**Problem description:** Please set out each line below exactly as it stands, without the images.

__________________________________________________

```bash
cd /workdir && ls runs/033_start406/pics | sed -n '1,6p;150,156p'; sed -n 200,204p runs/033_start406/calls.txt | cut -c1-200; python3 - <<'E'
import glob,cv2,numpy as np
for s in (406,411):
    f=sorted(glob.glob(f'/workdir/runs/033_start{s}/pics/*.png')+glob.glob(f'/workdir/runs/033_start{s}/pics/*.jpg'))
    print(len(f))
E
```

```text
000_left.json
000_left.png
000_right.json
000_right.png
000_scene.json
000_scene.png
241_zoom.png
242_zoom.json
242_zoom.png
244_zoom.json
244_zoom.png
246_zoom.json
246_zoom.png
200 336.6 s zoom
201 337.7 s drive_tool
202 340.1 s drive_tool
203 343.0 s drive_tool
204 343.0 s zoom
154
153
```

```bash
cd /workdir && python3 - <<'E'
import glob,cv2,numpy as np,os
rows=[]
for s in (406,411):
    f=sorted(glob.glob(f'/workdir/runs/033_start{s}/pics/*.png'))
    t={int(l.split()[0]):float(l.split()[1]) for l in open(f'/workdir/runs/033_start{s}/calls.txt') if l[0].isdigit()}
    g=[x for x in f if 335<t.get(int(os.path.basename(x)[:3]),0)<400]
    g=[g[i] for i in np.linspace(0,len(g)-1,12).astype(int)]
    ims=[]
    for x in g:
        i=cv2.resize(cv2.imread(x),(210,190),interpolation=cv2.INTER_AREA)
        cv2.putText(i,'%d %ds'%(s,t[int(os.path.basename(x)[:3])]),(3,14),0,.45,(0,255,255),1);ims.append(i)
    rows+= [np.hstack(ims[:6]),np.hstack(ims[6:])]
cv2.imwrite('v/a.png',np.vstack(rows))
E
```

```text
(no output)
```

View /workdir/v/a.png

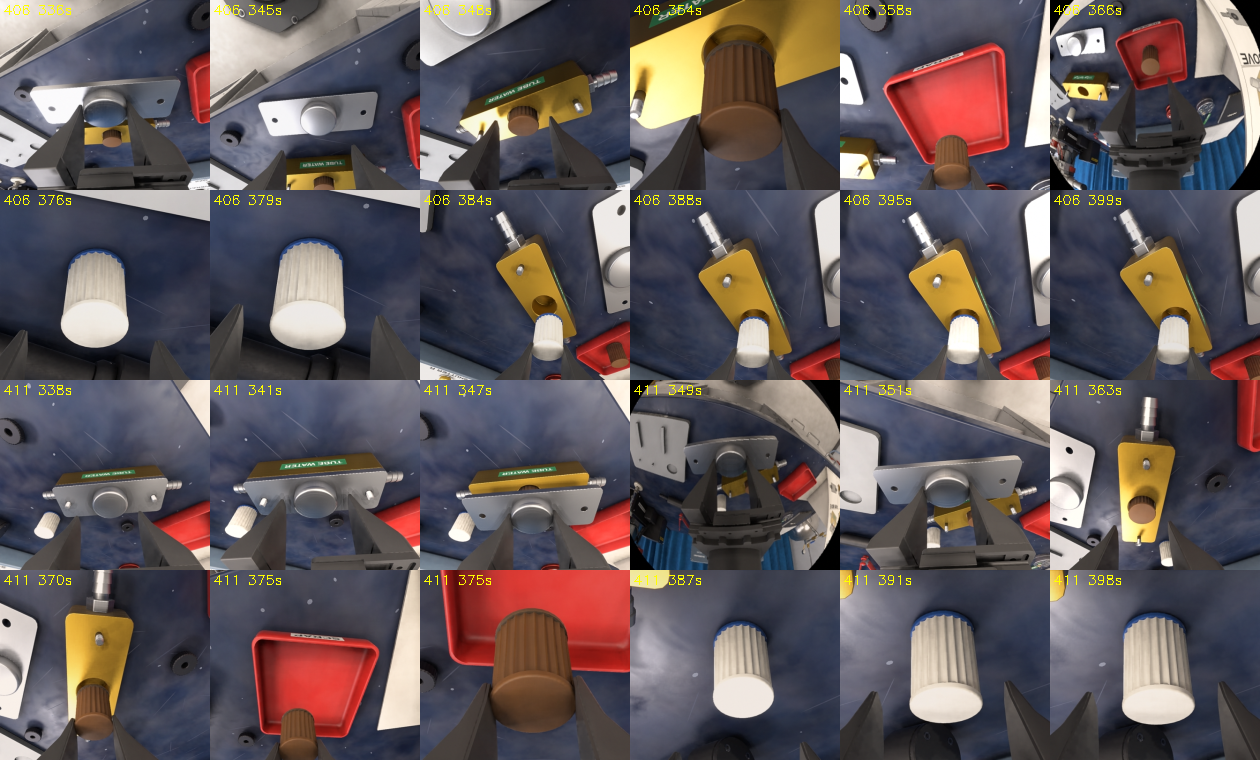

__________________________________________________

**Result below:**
```bash
cd /workdir && ls runs/033_start406/pics | sed -n '1,6p;150,156p'; sed -n 200,204p runs/033_start406/calls.txt | cut -c1-200; python3 - <<'E'
import glob,cv2,numpy as np
for s in (406,411):
    f=sorted(glob.glob(f'/workdir/runs/033_start{s}/pics/*.png')+glob.glob(f'/workdir/runs/033_start{s}/pics/*.jpg'))
    print(len(f))
E
```

```text
000_left.json
000_left.png
000_right.json
000_right.png
000_scene.json
000_scene.png
241_zoom.png
242_zoom.json
242_zoom.png
244_zoom.json
244_zoom.png
246_zoom.json
246_zoom.png
200 336.6 s zoom
201 337.7 s drive_tool
202 340.1 s drive_tool
203 343.0 s drive_tool
204 343.0 s zoom
154
153
```

```bash
cd /workdir && python3 - <<'E'
import glob,cv2,numpy as np,os
rows=[]
for s in (406,411):
    f=sorted(glob.glob(f'/workdir/runs/033_start{s}/pics/*.png'))
    t={int(l.split()[0]):float(l.split()[1]) for l in open(f'/workdir/runs/033_start{s}/calls.txt') if l[0].isdigit()}
    g=[x for x in f if 335<t.get(int(os.path.basename(x)[:3]),0)<400]
    g=[g[i] for i in np.linspace(0,len(g)-1,12).astype(int)]
    ims=[]
    for x in g:
        i=cv2.resize(cv2.imread(x),(210,190),interpolation=cv2.INTER_AREA)
        cv2.putText(i,'%d %ds'%(s,t[int(os.path.basename(x)[:3])]),(3,14),0,.45,(0,255,255),1);ims.append(i)
    rows+= [np.hstack(ims[:6]),np.hstack(ims[6:])]
cv2.imwrite('v/a.png',np.vstack(rows))
E
```

```text
(no output)
```

View /workdir/v/a.png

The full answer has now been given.